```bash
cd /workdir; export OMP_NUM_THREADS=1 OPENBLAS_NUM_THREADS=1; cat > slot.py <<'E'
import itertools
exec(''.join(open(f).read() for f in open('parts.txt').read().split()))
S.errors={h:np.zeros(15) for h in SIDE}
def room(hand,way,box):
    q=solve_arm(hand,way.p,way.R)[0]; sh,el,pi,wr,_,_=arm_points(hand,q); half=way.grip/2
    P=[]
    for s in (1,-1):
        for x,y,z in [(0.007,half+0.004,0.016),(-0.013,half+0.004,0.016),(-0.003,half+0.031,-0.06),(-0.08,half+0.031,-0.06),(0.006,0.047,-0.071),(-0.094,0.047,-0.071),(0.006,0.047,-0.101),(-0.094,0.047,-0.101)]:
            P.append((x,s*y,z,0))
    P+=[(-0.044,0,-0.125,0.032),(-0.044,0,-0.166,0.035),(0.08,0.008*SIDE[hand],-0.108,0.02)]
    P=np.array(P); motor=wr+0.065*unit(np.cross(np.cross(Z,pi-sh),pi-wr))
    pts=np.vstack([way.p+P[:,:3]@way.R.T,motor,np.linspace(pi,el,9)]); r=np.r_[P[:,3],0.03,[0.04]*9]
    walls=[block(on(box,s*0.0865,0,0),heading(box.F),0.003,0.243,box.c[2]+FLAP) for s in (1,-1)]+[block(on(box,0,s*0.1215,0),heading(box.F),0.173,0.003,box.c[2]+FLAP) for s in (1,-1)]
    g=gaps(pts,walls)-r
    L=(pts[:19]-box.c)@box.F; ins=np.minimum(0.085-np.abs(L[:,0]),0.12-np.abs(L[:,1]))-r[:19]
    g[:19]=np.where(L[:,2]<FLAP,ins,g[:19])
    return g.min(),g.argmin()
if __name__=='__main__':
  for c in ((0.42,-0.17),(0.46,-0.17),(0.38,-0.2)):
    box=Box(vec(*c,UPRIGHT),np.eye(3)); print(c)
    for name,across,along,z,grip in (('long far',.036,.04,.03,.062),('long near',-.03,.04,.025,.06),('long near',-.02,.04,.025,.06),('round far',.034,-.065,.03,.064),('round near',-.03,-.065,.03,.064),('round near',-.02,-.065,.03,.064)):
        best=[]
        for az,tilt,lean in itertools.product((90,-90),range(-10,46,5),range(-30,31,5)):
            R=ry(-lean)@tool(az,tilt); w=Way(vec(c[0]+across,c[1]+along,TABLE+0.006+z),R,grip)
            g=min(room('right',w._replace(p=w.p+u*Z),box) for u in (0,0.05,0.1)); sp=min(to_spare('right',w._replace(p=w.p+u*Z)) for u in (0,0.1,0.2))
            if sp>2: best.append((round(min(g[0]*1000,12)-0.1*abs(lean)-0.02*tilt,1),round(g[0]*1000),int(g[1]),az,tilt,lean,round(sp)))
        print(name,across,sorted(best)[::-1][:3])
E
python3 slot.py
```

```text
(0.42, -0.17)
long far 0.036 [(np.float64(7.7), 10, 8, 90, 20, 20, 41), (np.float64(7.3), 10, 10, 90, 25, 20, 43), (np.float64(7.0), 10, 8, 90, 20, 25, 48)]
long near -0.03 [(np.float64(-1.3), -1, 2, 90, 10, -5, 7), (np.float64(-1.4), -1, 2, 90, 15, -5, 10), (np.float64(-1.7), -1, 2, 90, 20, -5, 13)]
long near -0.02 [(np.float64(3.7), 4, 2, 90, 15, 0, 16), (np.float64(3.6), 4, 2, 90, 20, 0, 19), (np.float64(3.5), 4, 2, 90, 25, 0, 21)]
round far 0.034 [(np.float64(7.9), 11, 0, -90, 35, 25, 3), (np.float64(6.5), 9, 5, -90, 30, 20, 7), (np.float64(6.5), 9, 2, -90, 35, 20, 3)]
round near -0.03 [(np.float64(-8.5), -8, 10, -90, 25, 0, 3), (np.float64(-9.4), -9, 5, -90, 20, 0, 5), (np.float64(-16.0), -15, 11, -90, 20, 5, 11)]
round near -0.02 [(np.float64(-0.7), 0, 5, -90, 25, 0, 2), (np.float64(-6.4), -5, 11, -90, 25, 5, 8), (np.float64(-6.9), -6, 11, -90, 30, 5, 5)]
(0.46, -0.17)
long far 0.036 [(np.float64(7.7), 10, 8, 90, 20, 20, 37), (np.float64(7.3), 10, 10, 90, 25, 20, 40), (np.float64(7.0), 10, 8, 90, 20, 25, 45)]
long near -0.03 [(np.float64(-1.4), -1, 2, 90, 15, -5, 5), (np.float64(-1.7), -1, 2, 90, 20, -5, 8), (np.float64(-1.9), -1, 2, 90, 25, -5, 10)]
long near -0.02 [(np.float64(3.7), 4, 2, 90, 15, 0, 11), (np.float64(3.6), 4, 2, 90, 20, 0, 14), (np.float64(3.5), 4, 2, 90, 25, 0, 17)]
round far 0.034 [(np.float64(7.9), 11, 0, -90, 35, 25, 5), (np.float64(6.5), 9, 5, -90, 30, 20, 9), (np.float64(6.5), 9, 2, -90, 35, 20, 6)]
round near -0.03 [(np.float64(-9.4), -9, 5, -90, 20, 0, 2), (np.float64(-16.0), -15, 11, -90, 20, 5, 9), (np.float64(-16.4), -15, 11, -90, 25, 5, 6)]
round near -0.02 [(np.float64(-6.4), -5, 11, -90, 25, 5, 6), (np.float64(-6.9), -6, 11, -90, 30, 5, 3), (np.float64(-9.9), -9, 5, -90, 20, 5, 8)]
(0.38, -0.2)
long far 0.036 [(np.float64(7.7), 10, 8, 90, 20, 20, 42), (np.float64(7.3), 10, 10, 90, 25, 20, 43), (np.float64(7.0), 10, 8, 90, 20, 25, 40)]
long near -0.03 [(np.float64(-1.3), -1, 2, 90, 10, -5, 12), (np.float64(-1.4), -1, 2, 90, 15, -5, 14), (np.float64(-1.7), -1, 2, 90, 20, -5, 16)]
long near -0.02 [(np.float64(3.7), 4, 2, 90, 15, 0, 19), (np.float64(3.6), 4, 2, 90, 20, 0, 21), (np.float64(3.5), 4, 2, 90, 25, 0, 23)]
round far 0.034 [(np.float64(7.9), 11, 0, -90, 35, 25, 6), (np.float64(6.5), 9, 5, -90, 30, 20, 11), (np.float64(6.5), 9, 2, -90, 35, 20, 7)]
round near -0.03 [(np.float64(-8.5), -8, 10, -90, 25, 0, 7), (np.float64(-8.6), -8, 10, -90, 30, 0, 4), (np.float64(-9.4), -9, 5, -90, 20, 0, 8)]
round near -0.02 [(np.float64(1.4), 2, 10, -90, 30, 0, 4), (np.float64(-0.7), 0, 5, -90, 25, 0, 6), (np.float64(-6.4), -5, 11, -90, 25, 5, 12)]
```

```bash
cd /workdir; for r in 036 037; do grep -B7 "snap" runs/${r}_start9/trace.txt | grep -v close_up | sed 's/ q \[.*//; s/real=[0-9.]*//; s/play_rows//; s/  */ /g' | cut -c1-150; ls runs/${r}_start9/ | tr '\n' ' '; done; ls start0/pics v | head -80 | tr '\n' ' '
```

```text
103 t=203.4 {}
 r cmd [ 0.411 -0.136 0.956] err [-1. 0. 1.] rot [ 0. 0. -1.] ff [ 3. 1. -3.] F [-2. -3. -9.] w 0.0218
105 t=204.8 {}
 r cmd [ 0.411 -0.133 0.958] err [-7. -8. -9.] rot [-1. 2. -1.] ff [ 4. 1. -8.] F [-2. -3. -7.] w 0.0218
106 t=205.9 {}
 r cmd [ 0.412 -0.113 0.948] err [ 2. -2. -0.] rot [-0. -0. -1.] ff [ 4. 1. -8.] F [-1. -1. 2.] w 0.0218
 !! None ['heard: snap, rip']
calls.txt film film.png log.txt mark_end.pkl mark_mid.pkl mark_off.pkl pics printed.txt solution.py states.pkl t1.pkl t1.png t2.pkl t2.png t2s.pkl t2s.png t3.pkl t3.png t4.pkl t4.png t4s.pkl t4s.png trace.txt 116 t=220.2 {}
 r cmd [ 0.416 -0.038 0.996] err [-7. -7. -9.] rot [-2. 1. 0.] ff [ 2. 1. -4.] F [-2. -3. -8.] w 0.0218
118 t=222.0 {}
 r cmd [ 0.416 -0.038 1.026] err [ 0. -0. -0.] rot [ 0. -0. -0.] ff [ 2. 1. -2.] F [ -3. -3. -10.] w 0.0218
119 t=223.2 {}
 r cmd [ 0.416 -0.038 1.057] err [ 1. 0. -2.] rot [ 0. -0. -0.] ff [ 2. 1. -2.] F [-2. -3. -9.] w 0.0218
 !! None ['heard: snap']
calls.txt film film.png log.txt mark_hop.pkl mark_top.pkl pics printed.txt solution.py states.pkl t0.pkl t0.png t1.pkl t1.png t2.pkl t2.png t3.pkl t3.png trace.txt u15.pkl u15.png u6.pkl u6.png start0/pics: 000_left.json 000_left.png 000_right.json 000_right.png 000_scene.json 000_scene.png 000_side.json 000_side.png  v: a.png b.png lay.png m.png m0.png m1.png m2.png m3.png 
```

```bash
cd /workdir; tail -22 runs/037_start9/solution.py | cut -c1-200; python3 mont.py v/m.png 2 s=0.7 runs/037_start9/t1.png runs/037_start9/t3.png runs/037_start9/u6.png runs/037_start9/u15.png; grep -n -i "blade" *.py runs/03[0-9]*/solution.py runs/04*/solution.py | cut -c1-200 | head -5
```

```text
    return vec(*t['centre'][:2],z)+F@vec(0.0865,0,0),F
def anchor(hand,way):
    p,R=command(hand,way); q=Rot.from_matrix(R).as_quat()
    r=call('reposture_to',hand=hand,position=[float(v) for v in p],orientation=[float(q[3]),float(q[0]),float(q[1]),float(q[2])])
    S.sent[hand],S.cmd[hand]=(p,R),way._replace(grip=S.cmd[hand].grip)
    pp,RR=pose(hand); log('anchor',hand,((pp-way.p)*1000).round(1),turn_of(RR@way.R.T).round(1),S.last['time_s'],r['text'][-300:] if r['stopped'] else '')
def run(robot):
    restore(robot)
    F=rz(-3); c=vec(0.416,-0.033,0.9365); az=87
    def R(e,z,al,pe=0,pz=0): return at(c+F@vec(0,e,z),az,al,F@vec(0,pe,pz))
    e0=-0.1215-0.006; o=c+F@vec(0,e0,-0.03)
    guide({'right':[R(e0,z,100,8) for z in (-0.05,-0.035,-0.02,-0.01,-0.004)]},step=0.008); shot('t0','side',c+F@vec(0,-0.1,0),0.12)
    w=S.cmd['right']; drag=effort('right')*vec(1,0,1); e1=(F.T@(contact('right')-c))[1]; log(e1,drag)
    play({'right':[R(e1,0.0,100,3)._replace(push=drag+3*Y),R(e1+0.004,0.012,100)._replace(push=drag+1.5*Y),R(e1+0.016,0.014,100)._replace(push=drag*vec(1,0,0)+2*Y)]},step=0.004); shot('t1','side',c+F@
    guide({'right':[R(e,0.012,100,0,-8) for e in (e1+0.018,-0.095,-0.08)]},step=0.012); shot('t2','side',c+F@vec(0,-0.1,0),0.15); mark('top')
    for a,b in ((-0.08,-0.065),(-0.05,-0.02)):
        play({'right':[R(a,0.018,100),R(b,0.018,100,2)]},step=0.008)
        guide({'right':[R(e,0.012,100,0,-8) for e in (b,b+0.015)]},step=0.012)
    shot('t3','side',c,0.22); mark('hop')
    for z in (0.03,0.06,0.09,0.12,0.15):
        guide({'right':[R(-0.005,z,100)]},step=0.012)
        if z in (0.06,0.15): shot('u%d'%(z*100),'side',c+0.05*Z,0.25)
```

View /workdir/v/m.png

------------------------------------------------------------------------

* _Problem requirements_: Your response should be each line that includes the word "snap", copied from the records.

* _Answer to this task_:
cd /workdir; for r in 036 037; do grep -B7 "snap" runs/${r}_start9/trace.txt | grep -v close_up | sed 's/ q \[.*//; s/real=[0-9.]*//; s/play_rows//; s/  */ /g' | cut -c1-150; ls runs/${r}_start9/ | tr '\n' ' '; done; ls start0/pics v | head -80 | tr '\n' ' '
 !! None ['heard: snap, rip']
 !! None ['heard: snap']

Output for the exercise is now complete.